Casseroles of every description were big in the mid-20th century. If a woman didn’t have at least a dozen go-to casserole recipes she could whip up on a moment’s notice, her marriage prospects were considered to be pretty nil.

In the years after that, Switzerland gave America fondue — along with another reason to have parties. Partygoers gathered around steaming pots of oil, melted cheese, and melted chocolate, armed with extra-long forks to dip chunks of meat, bread, fruits, and vegetables while guzzling wine.

Later still came quiche, brought to us this time by the French, which was basically an unsweetened custard poured into a pie shell along with cheese, vegetables, seafood, and/or meat. Its departure from the masculine basics of “meat and potatoes” prompted the publication of a book, “Real Men Don’t Eat Quiche.”
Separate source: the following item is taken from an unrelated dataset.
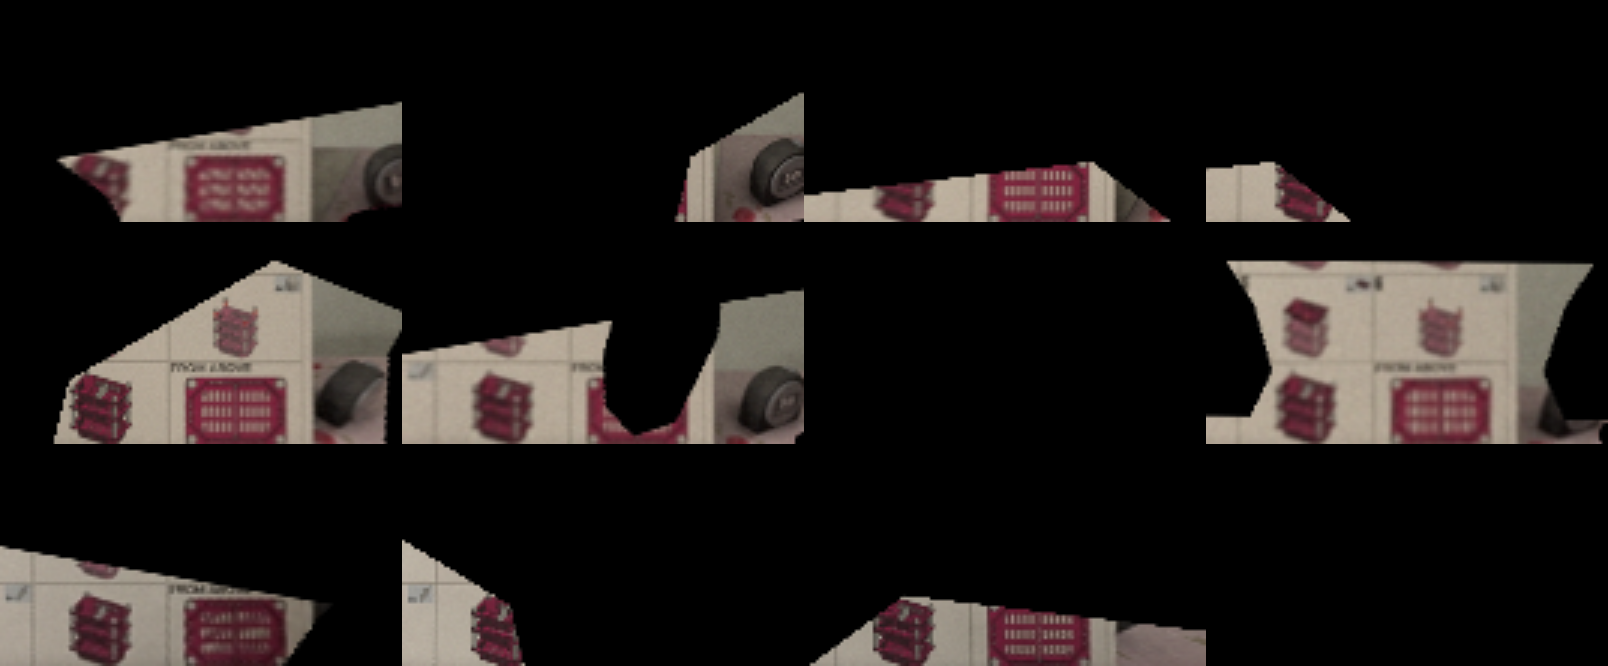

But what about the last decade — the 2010s? At the same time experts predict that 50 percent of Americans will be obese within the next decade, Americans are fighting back.

A running battle that has gone back and forth from one decade to the next: which is better, margarine or butter? Each side has had its occasional time in the sun as victor.

The answer provided during the last decade is neither butter nor margarine, but rather healthy fats. From that, the Mediterranean diet is now the rage, with an emphasis on fish, fresh fruits, vegetables, and olive oil in place of butter.

Given that, here are five of the top food trends of the 2010’s.

Avocado Toast

Avocados are another source of healthy fat, and as the term implies, all one has to do is basically mash up an avocado and spread it on a piece of toasted bread. Think of it as a healthy alternative to cinnamon toast, which was popular in the mid-20th century.

Given that cinnamon toast is made with sugar and cinnamon sprinkled on a piece of heavily-buttered toasted bread, one wonders why the coming decade will usher in an obese America. That should have happened after the 1950s.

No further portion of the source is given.